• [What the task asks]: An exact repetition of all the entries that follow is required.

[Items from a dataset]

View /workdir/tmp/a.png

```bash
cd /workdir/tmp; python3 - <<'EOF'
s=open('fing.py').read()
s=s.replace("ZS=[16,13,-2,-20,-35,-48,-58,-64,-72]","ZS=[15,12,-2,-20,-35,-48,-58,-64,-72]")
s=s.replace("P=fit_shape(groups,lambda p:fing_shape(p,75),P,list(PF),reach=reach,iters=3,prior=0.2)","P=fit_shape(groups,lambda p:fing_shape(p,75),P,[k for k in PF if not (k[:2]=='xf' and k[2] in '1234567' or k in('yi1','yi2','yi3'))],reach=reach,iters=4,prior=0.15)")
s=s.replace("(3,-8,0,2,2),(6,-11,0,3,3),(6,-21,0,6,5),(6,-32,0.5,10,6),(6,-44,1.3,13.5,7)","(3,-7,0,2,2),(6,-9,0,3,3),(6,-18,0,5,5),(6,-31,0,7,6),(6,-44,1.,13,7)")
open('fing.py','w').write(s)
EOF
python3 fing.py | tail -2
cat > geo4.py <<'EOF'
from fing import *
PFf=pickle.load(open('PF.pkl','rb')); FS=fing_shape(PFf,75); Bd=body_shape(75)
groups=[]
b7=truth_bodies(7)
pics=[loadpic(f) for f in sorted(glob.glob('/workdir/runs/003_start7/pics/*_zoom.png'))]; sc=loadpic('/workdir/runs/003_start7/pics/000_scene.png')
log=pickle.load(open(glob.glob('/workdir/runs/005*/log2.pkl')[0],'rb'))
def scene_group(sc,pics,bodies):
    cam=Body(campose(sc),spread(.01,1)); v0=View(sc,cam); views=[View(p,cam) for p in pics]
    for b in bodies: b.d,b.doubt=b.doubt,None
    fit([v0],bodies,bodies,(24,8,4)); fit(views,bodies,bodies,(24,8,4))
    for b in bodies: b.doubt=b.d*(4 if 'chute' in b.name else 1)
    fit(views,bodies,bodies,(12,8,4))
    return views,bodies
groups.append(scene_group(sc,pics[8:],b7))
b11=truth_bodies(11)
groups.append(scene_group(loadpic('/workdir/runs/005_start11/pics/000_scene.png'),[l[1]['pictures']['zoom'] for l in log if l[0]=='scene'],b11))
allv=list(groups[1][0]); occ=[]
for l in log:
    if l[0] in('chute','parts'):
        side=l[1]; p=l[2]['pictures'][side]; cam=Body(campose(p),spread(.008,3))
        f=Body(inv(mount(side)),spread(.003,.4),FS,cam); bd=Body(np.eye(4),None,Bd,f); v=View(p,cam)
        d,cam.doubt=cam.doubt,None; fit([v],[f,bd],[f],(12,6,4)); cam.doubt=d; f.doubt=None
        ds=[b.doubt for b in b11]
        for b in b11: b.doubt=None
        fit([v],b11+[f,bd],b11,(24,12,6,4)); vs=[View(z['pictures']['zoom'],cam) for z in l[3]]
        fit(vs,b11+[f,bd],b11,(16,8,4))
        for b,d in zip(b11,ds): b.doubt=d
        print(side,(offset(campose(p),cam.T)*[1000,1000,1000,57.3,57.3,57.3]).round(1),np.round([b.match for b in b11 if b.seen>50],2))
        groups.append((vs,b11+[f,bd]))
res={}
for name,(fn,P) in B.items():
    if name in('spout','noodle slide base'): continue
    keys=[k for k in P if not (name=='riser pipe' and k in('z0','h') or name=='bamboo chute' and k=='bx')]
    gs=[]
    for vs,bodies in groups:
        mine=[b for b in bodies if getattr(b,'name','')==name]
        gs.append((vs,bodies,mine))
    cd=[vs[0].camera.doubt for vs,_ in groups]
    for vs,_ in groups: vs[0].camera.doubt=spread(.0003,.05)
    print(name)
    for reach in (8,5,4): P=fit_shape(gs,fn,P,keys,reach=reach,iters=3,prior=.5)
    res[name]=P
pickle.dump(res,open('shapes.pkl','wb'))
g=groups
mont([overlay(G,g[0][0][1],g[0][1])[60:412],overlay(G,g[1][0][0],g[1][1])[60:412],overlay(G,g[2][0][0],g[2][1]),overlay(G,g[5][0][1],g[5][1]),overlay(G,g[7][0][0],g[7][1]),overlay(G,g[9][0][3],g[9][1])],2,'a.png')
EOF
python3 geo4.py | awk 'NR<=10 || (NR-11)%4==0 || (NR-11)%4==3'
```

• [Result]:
View /workdir/tmp/a.png

```bash
cd /workdir/tmp; python3 - <<'EOF'
s=open('fing.py').read()
s=s.replace("ZS=[16,13,-2,-20,-35,-48,-58,-64,-72]","ZS=[15,12,-2,-20,-35,-48,-58,-64,-72]")
s=s.replace("P=fit_shape(groups,lambda p:fing_shape(p,75),P,list(PF),reach=reach,iters=3,prior=0.2)","P=fit_shape(groups,lambda p:fing_shape(p,75),P,[k for k in PF if not (k[:2]=='xf' and k[2] in '1234567' or k in('yi1','yi2','yi3'))],reach=reach,iters=4,prior=0.15)")
s=s.replace("(3,-8,0,2,2),(6,-11,0,3,3),(6,-21,0,6,5),(6,-32,0.5,10,6),(6,-44,1.3,13.5,7)","(3,-7,0,2,2),(6,-9,0,3,3),(6,-18,0,5,5),(6,-31,0,7,6),(6,-44,1.,13,7)")
open('fing.py','w').write(s)
EOF
python3 fing.py | tail -2
cat > geo4.py <<'EOF'
from fing import *
PFf=pickle.load(open('PF.pkl','rb')); FS=fing_shape(PFf,75); Bd=body_shape(75)
groups=[]
b7=truth_bodies(7)
pics=[loadpic(f) for f in sorted(glob.glob('/workdir/runs/003_start7/pics/*_zoom.png'))]; sc=loadpic('/workdir/runs/003_start7/pics/000_scene.png')
log=pickle.load(open(glob.glob('/workdir/runs/005*/log2.pkl')[0],'rb'))
def scene_group(sc,pics,bodies):
    cam=Body(campose(sc),spread(.01,1)); v0=View(sc,cam); views=[View(p,cam) for p in pics]
    for b in bodies: b.d,b.doubt=b.doubt,None
    fit([v0],bodies,bodies,(24,8,4)); fit(views,bodies,bodies,(24,8,4))
    for b in bodies: b.doubt=b.d*(4 if 'chute' in b.name else 1)
    fit(views,bodies,bodies,(12,8,4))
    return views,bodies
groups.append(scene_group(sc,pics[8:],b7))
b11=truth_bodies(11)
groups.append(scene_group(loadpic('/workdir/runs/005_start11/pics/000_scene.png'),[l[1]['pictures']['zoom'] for l in log if l[0]=='scene'],b11))
allv=list(groups[1][0]); occ=[]
for l in log:
    if l[0] in('chute','parts'):
        side=l[1]; p=l[2]['pictures'][side]; cam=Body(campose(p),spread(.008,3))
        f=Body(inv(mount(side)),spread(.003,.4),FS,cam); bd=Body(np.eye(4),None,Bd,f); v=View(p,cam)
        d,cam.doubt=cam.doubt,None; fit([v],[f,bd],[f],(12,6,4)); cam.doubt=d; f.doubt=None
        ds=[b.doubt for b in b11]
        for b in b11: b.doubt=None
        fit([v],b11+[f,bd],b11,(24,12,6,4)); vs=[View(z['pictures']['zoom'],cam) for z in l[3]]
        fit(vs,b11+[f,bd],b11,(16,8,4))
        for b,d in zip(b11,ds): b.doubt=d
        print(side,(offset(campose(p),cam.T)*[1000,1000,1000,57.3,57.3,57.3]).round(1),np.round([b.match for b in b11 if b.seen>50],2))
        groups.append((vs,b11+[f,bd]))
res={}
for name,(fn,P) in B.items():
    if name in('spout','noodle slide base'): continue
    keys=[k for k in P if not (name=='riser pipe' and k in('z0','h') or name=='bamboo chute' and k=='bx')]
    gs=[]
    for vs,bodies in groups:
        mine=[b for b in bodies if getattr(b,'name','')==name]
        gs.append((vs,bodies,mine))
    cd=[vs[0].camera.doubt for vs,_ in groups]
    for vs,_ in groups: vs[0].camera.doubt=spread(.0003,.05)
    print(name)
    for reach in (8,5,4): P=fit_shape(gs,fn,P,keys,reach=reach,iters=3,prior=.5)
    res[name]=P
pickle.dump(res,open('shapes.pkl','wb'))
g=groups
mont([overlay(G,g[0][0][1],g[0][1])[60:412],overlay(G,g[1][0][0],g[1][1])[60:412],overlay(G,g[2][0][0],g[2][1]),overlay(G,g[5][0][1],g[5][1]),overlay(G,g[7][0][0],g[7][1]),overlay(G,g[9][0][3],g[9][1])],2,'a.png')
EOF
python3 geo4.py | awk 'NR<=10 || (NR-11)%4==0 || (NR-11)%4==3'
```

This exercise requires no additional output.